Quand Georges Duroy se retrouva dans la rue, il hésita sur ce qu'il ferait. Il avait envie de courir, de rêver, d'aller devant lui en songeant à l'avenir et en respirant l'air doux de la nuit ; mais la pensée de la série d'articles demandés par le père Walter le poursuivait, et il se décida à rentrer tout de suite pour se mettre au travail.

Il revint à grands pas, gagna le boulevard extérieur, et le suivit jusqu'à la rue Boursault qu'il habitait. Sa maison, haute de six étages, était peuplée par vingt petits ménages ouvriers et bourgeois, et il éprouva en montant l'escalier, dont il éclairait avec des allumettes-bougies les marches sales où traînaient des bouts de papiers, des bouts de cigarettes, des épluchures de cuisine, une écœurante sensation de dégoût et une hâte de sortir de là, de loger comme les hommes riches, en des demeures propres, avec des tapis. Une odeur lourde de nourriture, de fosse d'aisances et d'humanité, une odeur stagnante de crasse et de vieille muraille, qu'aucun courant d'air n'eût pu chasser de ce logis, l'emplissait du haut en bas.

La chambre du jeune homme, au cinquième étage, donnait, comme sur un abîme profond, sur l'immense tranchée du chemin de fer de l'Ouest, juste au-dessus de la sortie du tunnel, près de la gare des Batignolles. Duroy ouvrit sa fenêtre et s'accouda sur l'appui de fer rouillé.

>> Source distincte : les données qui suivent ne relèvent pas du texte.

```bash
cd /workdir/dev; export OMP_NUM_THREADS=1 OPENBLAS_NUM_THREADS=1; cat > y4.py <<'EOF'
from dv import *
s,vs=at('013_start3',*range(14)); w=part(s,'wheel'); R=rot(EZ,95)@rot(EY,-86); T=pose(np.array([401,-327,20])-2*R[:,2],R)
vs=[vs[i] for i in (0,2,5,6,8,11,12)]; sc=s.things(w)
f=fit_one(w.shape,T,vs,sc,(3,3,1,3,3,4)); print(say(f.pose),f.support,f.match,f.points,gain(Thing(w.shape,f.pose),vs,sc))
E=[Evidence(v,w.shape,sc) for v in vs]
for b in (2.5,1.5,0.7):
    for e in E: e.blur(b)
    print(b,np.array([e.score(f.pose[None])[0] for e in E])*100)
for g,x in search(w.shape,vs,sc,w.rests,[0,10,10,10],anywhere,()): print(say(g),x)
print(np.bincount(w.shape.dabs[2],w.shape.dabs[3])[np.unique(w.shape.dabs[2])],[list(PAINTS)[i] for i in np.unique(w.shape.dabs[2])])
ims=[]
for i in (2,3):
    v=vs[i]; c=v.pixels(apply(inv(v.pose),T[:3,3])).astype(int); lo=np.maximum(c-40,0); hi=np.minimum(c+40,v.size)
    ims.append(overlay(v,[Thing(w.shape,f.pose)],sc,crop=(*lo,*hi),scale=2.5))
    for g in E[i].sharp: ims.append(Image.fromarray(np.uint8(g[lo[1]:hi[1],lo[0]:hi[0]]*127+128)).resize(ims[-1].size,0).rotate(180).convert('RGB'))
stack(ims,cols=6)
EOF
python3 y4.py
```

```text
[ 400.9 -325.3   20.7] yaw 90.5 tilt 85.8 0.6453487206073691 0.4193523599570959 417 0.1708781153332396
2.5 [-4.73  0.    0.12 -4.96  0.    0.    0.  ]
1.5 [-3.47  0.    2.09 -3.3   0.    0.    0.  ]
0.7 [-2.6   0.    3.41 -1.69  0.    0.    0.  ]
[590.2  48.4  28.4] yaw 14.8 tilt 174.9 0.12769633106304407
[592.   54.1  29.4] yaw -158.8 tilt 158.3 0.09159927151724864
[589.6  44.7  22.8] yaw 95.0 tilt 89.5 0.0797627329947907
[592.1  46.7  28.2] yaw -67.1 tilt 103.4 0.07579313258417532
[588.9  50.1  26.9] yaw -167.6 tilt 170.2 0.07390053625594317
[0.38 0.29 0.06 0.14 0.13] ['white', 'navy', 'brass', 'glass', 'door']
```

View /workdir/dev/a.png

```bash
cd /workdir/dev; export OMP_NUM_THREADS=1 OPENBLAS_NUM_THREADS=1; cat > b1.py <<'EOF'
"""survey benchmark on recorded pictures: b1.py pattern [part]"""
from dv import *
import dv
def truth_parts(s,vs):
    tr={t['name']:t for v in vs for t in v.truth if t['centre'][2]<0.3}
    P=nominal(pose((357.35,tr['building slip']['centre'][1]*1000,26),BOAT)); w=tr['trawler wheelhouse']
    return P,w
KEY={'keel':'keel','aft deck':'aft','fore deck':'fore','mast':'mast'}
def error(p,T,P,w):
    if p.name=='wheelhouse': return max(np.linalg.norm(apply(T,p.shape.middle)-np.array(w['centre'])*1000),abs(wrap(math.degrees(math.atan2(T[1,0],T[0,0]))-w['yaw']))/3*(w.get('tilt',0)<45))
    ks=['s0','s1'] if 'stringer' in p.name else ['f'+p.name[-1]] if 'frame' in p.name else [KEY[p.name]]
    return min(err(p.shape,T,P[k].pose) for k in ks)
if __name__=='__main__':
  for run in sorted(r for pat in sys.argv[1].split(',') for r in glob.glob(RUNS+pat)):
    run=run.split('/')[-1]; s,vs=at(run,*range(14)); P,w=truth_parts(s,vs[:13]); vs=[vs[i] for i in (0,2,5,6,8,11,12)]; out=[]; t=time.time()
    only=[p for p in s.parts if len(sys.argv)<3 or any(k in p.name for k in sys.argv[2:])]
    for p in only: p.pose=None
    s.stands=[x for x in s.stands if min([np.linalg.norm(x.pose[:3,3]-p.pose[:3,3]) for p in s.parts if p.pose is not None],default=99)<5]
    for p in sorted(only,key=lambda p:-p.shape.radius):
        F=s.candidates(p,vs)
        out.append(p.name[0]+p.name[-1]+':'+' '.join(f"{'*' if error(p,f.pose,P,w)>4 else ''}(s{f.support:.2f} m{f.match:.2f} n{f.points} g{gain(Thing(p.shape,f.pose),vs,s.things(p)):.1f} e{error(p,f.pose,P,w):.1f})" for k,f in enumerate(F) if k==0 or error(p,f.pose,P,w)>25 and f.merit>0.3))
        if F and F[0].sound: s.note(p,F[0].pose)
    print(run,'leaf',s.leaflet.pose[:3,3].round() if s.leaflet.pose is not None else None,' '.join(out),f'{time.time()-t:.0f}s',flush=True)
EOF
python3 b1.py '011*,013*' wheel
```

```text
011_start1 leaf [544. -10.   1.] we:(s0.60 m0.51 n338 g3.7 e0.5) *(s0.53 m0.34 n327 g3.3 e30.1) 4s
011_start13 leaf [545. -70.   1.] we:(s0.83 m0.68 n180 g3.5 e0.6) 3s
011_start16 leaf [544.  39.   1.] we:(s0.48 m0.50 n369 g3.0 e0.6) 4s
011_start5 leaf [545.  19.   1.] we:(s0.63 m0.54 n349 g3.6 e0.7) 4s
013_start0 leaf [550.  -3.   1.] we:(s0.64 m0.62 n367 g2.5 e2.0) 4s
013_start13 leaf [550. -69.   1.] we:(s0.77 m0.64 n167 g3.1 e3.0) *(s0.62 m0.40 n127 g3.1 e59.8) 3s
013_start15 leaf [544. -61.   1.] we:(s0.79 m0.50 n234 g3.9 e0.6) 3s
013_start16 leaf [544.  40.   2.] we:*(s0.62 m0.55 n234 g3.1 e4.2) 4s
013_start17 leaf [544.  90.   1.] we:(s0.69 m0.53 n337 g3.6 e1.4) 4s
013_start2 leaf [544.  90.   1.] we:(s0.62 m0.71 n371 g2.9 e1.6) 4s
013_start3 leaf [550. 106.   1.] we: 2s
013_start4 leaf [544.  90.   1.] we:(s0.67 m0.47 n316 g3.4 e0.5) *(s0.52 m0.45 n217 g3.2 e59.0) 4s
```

Au-dessous de lui, dans le fond du trou sombre, trois signaux rouges immobiles avaient l'air de gros yeux de bête ; et plus loin on en voyait d'autres, et encore d'autres, encore plus loin. A tout instant des coups de sifflet prolongés ou courts passaient dans la nuit, les uns proches, les autres à peine perceptibles, venus de là-bas, du côté d'Asnières. Ils avaient des modulations comme des appels de voix. Un d'eux se rapprochait, poussant toujours son cri plaintif qui grandissait de seconde en seconde, et bientôt une grosse lumière jaune apparut, courant avec un grand bruit ; et Duroy regarda le long chapelet des wagons s'engouffrer sous le tunnel.

Puis il se dit . " Allons, au travail ! " Il posa sa lumière sur sa table ; mais au moment de se mettre à écrire, il s'aperçut qu'il n'avait chez lui qu'un cahier de papier à lettres.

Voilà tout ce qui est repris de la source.